Friday, January 25, 2013

Beef Gyros, Tzatziki and Spinach Pies



No, there are no pictures.  It has all been consumed.  How much can you really expect when the food is good and its dinner time?   I’m so glad you understand!

Last night I made a good dinner, inspired by our trip to Greece.  I made gyros with tzatziki and spinach pies.  Mmmm.  Very good.  And it all starts with a piece of beef (chuck roast) and a slow cooker.  Here’s how it went:

Slow cooker roast beef:
1 # chuck roast (or steak)
1/2 C olive oil
3 T lemon juice (or squeeze out a lemon and toss in the wedge)
6 cloves garlic, smashed
2 t dried oregano
1/2 t salt
1/4 t pepper

Add all ingredients to the pot, and then coat the meat in them, cover, and simmer on low for 8 hours.  Make sure that the meat is covered on top by liquid!  When it’s ready, just at dinner time, remove and slice, it should be very tender and it will smell great.

Now, for the delicious accompaniment of Tzatziki.

Ingredients:
1 C plain yogurt (not lowfat, please, but doesn’t have to be Greek, I used Dannon all natural)
1 C cucumber*
1 garlic clove, minced or grated
1 squeeze lemon
black pepper, a few rounds from the grinder
dash salt

*for the cucumber, use a vegetable peeler to take off the thick dk green skin, discard, then shave into the white pulp until you get to the seeds (we don’t want the seedy part), give the white pulp shavings a quick coarse chop and you are done!

Combine all ingredients, set aside to chill a while.  This is enough for 2 people, and can be added directly to the gyro over the meat, or on the side as a dip.  I like to have it both ways!

To complete the gyro, you will need:
Pita-most bendable when warmed in the oven for a few minutes
Thin tomato wedges
Chopped lettuce
Red onion slices



Lastly, but certainly not least…the Spinach Pies.  Ooo these were good.  They cook in ramekins at 350 degrees for 30 minutes.

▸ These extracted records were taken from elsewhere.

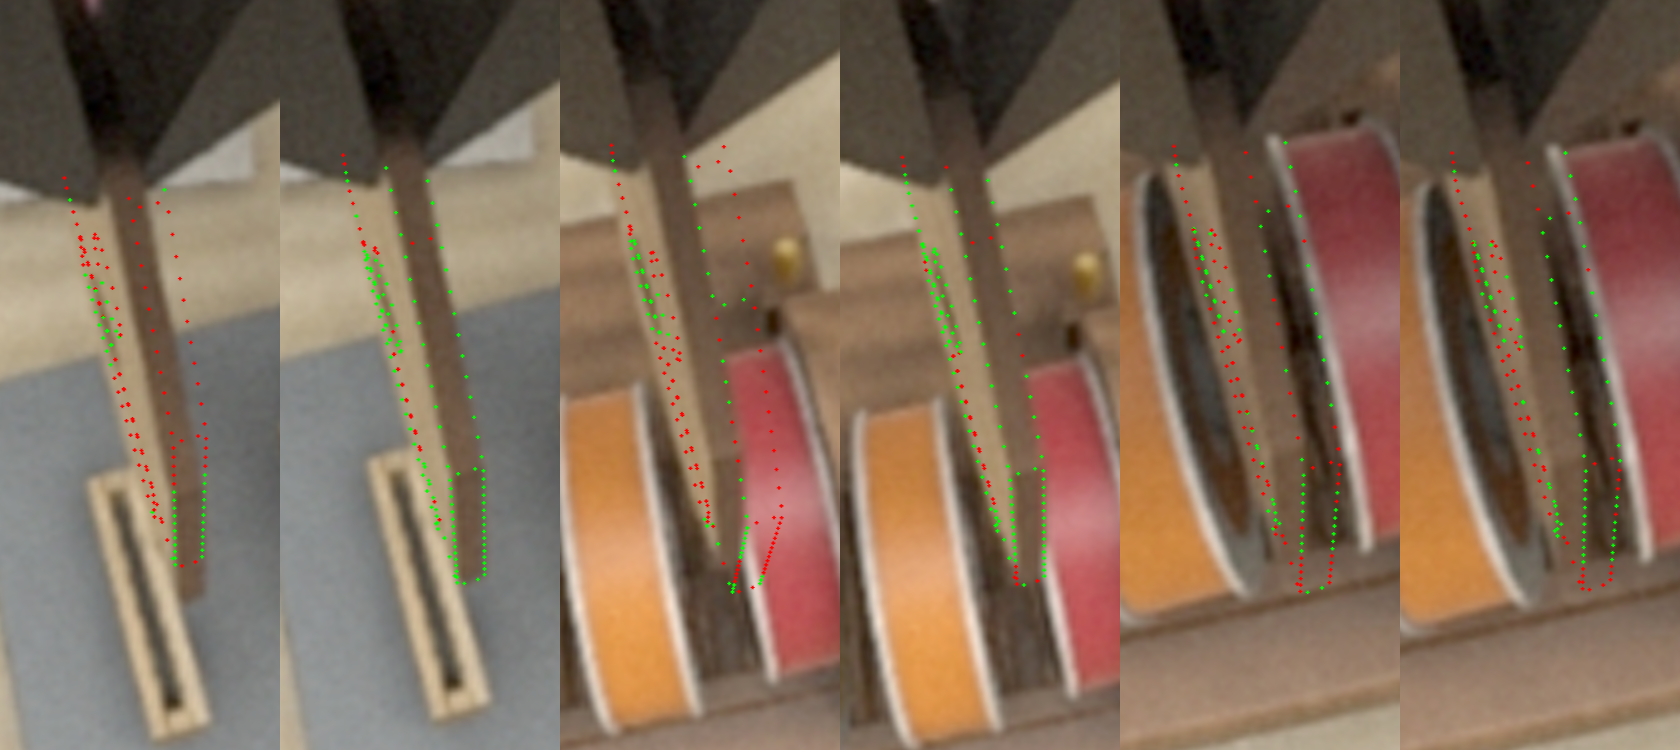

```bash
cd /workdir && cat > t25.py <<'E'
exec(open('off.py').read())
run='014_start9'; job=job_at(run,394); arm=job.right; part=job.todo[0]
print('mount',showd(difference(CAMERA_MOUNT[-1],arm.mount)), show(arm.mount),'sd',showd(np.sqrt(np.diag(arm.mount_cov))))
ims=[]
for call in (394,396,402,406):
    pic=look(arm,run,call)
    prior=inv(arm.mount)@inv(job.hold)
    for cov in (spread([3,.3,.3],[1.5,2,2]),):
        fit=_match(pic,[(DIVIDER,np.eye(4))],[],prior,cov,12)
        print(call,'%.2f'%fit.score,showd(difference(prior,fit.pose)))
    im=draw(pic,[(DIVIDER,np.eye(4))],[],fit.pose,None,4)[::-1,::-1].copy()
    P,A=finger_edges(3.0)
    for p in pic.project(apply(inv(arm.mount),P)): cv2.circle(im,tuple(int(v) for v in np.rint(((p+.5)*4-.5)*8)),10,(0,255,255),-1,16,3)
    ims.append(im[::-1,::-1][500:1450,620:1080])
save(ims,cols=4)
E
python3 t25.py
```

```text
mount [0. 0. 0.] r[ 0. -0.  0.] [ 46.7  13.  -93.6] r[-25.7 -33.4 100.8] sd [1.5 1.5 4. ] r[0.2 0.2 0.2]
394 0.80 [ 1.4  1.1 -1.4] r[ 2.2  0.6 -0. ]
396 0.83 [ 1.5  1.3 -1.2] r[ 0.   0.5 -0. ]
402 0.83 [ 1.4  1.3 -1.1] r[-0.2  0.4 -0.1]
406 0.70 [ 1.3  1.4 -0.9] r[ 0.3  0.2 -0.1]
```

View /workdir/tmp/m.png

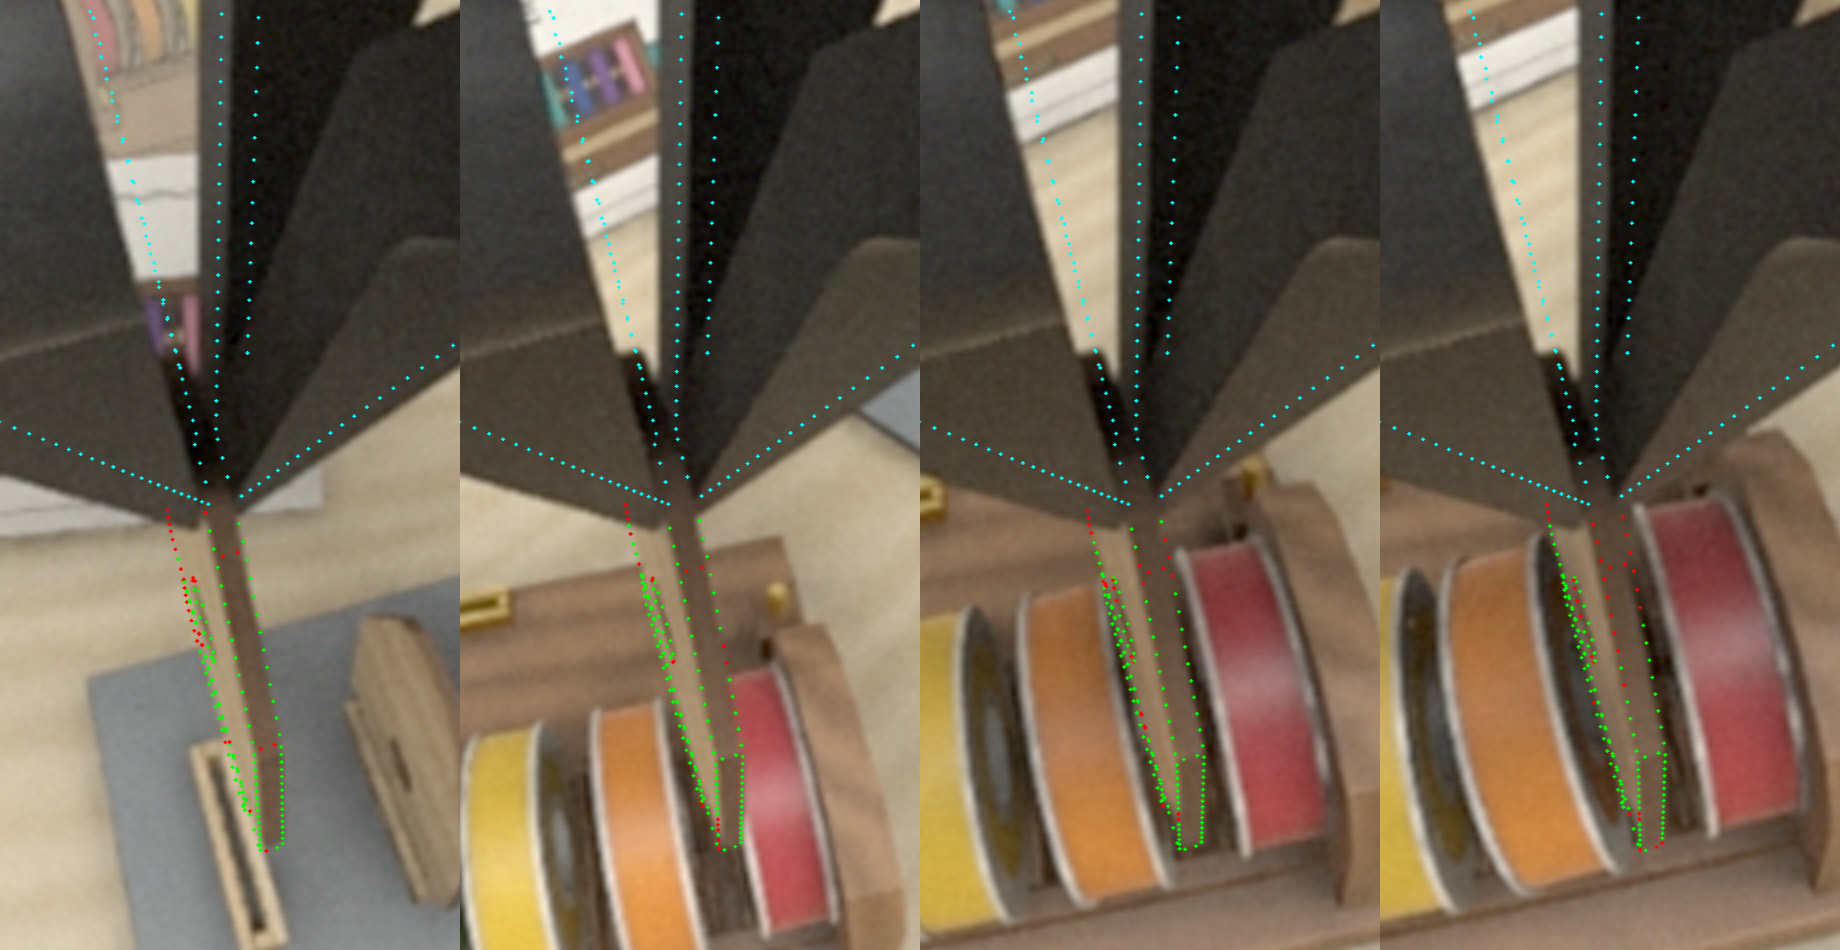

About 2 Tablespoons of dough that is not sweetened will do if you have no filo dough, which I did not, nor could I acquire in these neck of the woods (pathetic, eh?).  So, if you have made a pie, and smartly put the leftover dough scraps into the freezer in a neat little ball wrapped tightly in plastic, you will have just what you need.  Otherwise, you may have to improvise…or reduce the ingredients and check out my pie crust recipe on the Pecan Pie post.

Ingredients:
2 T crust dough
2/3 of a can of spinach
1/4 C mozzarella shredded cheese + extra 2T for the top
1 T Parmesan cheese, grated
1 T milk
1 T margarine
1 egg
pinch of ground black pepper
dash of salt

Between two pieces of wax paper, roll approx. 1 T of the dough into a flat disc about 6” in diameter.
Gently peel the paper away from each side and place the disc on top of the ramekin, help the weight of the dough settle into the cup, pressing gently into place and fixing any rips that may occur.
Trim dough to an even height with a knife (about 1/2” from the top of the lip)
Place on a small cookie sheet and into the oven to bake for 10 minutes
While this is baking, drain the can of spinach, separating about 2/3 of the contents (this you will work with)
Squeeze as much water as you can out of the 2/3s, save the rest for another use or freeze.
In a small saucepan, tear apart the spinach (which is now in tight little balls from squeezing) to separate it a bit
Add low-medium heat to the pan
Add margarine, and stir to incorporate
Add milk, incorporate
Add cheeses, salt and pepper, incorporate
Remove from heat.
Add egg, use a small whisk or fork to incorporate and mix evenly
Divide this mixture in half, placing equal amount in each pre-baked shell
Top with extra mozzarella cheese
Return ramekins to the oven and bake for 30 minutes.

There you go!  It’s really a lot easier than all of these steps might indicate…trust me :)
Remove the ramekins from the oven, let cool 5 minutes, and the pies will slip right out of them and onto your plate in a beautiful little spinach pie.

I am definitely going to make these again and again.  They were really tasty.